The group can sift through DOD’s data to see how investments align to critical technology areas. These changes allow officials to put money where it will do the most good. 

The group has mapped the defense innovation system, evaluating economic impacts, streamlining the journey of technologies from concept to combat readiness and preventing investment duplications across DOD’s research and engineering enterprise, Jabbari said. “Since its February 2024 inauguration, [the group] has accomplished a wide range of goals to collect data and track technology transitions by building applications and artificial intelligence tools within DOD’s unified Advancing Analytics — Advana — platform,” he said. “By connecting the native financial and procurement data sources with newly created and connected datasets and analytic techniques, the group is delivering new insights to answer critical business questions.” 

One example of this ability is a tool that enables DOD to map $800 billion in research, development, test and evaluation contract obligations and expenditures back to Congressionally appropriated programs and activities in real time, Jabbari said. “The group will augment this capability with enriched information fielded from thousands of points of contact across the defense innovation ecosystem — from program owners to performers — to deliver new insights on technology investments and transition pathways,” he said. “These developments utilize advanced methodologies including automation, natural language processing and increased querying capabilities.” 

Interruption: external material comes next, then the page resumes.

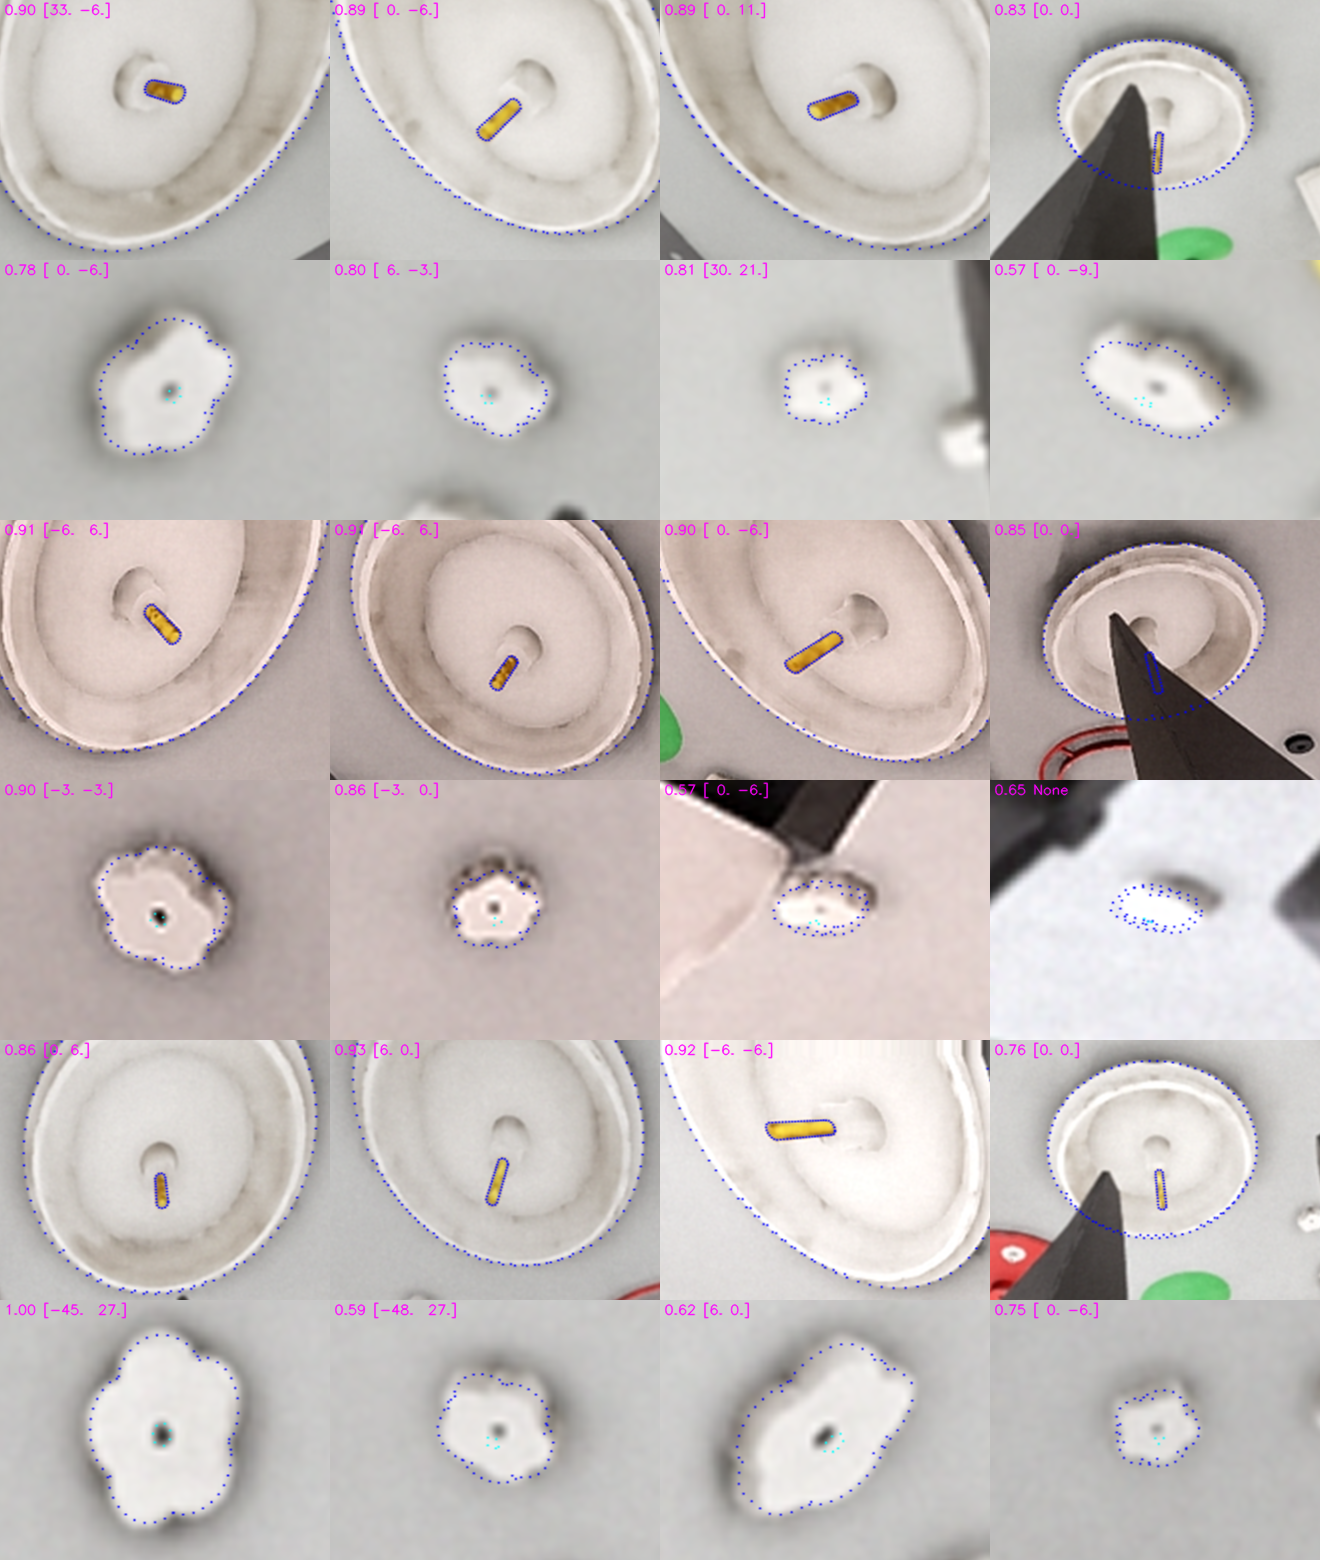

More is coming, he said. The group has pilot programs that will build on the accomplishments to date. “The applications will mature to give senior leadership more visible, accessible, understandable and secure data analytics tools to assist in making informed decisions,” Jabbari said. “These tools are already reducing the burden, costs and errors of manual data calls and empowering DOD to discover information quickly, with high fidelity, and communicate it effectively. Transparency and visibility will undoubtedly enhance our ability as a department and as a nation to create and field capabilities at speed and scale.”